The Rendered Artifact
The Circuit
The adder consumes all 16 pairs of two-bit inputs and exposes the three-bit result:
{C2, S1, S0} = A[1:0] + B[1:0]
The generated QFG places the primitive Cartilage cells directly. The crossbars visible in the screenshot are intentional generated cells, not accidental overlay intersections.
The Proof Run
The browser/GLSL lockstep run streamed the QFG frames through the fabric and checked the result at frame boundaries:
207 explicit seed cells
16 parsed QFG frame declarations
3072 lockstep fabric updates
96 browser expectations checked
96 browser expectations passed
The correctness claim comes from the verification report and QFG source, not from simply looking at the picture.
Output Surface
The result bits are routed to ordinary edge-visible readout lanes:
S0 exits on the left edge at row 8
S1 exits on the right edge at row 16
C2 exits on the right edge at row 28
The final checked frame is a=3, b=3, so the expected result is binary 110. The final edge readout has active right-edge lanes 16 and 28, matching S1=1 and C2=1; S0=0 is inactive.
Artifacts
The source netlist is available as browser-static-ripple2-adder-edge.qfg. The full verification report is available as verification-report.md.

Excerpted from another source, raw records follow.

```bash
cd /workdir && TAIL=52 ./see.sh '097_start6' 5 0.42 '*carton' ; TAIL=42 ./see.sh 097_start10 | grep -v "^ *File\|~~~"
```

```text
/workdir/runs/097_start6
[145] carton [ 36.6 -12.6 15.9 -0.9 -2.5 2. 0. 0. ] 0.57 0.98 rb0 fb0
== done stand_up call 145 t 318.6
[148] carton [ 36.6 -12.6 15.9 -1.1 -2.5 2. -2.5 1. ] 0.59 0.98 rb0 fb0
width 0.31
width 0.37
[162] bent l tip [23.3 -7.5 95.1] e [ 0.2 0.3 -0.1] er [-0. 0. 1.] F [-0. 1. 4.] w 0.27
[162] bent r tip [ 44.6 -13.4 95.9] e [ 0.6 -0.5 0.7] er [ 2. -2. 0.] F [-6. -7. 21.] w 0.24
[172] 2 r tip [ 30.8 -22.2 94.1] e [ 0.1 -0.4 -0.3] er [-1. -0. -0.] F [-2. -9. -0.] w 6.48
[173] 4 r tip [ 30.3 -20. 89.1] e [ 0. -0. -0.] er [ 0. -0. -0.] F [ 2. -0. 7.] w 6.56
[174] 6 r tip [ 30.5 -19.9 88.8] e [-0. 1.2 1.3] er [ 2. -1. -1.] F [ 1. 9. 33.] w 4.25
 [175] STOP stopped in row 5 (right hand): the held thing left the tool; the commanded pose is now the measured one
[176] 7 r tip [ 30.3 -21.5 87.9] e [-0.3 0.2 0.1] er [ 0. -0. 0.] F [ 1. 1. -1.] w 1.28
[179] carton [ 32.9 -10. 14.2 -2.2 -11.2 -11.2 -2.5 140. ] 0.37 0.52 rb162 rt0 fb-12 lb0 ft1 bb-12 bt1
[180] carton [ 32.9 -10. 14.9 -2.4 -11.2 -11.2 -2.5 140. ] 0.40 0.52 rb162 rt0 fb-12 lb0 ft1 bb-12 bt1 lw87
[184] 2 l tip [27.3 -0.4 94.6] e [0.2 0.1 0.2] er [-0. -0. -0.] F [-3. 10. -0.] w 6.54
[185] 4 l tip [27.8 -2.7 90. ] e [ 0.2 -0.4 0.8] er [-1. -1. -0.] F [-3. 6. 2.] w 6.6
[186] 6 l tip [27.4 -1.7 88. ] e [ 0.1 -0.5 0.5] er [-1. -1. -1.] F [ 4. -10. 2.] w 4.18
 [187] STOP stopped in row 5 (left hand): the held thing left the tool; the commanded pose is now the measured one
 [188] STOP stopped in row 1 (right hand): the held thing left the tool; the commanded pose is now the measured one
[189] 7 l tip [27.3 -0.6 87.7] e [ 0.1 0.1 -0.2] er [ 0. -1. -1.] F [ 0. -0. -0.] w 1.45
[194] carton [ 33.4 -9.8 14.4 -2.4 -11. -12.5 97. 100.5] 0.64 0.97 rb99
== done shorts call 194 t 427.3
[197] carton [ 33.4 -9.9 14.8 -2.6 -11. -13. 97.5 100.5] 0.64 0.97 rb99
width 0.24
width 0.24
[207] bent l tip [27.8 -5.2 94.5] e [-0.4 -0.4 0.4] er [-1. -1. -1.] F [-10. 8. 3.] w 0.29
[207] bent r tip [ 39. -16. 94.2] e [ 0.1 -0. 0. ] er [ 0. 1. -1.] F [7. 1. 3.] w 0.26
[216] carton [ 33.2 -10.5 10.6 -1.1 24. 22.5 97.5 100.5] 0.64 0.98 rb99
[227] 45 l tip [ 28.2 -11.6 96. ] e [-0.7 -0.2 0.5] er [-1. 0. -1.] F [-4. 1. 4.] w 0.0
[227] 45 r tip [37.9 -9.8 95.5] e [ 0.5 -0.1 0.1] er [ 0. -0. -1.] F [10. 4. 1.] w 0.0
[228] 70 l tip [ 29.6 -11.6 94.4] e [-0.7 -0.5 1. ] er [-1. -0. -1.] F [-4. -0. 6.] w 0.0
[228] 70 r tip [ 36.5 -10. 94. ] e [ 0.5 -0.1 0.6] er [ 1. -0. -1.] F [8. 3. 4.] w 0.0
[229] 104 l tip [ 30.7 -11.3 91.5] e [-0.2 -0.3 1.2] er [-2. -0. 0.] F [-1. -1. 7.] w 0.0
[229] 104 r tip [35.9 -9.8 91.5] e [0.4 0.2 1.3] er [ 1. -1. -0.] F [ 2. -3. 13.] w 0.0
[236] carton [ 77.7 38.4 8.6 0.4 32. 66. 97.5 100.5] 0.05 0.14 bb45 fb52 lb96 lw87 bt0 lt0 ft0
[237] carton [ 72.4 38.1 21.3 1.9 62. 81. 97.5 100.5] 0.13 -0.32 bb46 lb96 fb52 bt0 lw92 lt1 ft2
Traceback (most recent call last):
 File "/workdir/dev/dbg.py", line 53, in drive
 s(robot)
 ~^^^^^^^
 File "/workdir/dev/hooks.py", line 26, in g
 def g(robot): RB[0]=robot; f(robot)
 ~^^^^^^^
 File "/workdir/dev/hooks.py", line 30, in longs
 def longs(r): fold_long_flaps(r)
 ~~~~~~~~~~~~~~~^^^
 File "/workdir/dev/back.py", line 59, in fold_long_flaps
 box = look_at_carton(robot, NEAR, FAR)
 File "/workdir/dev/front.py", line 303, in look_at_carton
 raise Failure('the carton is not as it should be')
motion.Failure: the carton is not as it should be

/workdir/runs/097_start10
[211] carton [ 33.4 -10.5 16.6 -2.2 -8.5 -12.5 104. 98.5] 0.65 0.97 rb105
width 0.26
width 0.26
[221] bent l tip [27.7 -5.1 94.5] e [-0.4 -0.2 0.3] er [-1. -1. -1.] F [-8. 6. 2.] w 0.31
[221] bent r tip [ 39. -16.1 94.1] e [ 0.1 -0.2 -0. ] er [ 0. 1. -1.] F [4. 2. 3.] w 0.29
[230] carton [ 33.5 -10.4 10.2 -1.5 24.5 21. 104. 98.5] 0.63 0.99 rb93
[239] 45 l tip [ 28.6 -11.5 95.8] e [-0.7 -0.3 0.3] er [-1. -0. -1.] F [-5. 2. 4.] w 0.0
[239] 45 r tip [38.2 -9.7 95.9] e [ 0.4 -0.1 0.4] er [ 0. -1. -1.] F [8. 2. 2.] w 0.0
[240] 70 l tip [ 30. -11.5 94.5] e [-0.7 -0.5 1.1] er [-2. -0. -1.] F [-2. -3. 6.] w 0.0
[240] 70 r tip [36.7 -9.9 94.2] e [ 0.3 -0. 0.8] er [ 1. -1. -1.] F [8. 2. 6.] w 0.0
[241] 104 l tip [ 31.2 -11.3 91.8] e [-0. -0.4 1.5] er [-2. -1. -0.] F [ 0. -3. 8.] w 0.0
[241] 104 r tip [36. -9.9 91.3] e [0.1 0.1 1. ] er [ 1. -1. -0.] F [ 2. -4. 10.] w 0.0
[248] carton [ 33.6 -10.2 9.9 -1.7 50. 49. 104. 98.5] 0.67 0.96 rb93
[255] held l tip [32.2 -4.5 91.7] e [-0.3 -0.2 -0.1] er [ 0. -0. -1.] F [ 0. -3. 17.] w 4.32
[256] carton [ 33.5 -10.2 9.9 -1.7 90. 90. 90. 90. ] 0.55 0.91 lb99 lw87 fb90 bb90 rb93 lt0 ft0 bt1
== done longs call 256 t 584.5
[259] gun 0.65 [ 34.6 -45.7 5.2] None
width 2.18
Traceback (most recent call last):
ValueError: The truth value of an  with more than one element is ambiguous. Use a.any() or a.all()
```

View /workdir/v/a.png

The screenshot is a visualization of those artifacts. It is useful because it lets a reader inspect the placed fabric, but the proof comes from the generated QFG and the expectation checks.
What This Replaces
The previous full-adder islands, PC-stepper islands, and mux-lanes pages are now treated as withdrawn artifacts. The first two are visual placement sketches without edge-surface proof. The mux-lanes page is a useful proof/debug fixture, but not the requested clean visitor-facing schematic.
This ripple2 adder is the current public replacement: generated source, inspectable render, edge-visible result lanes, and a passing browser expectation run.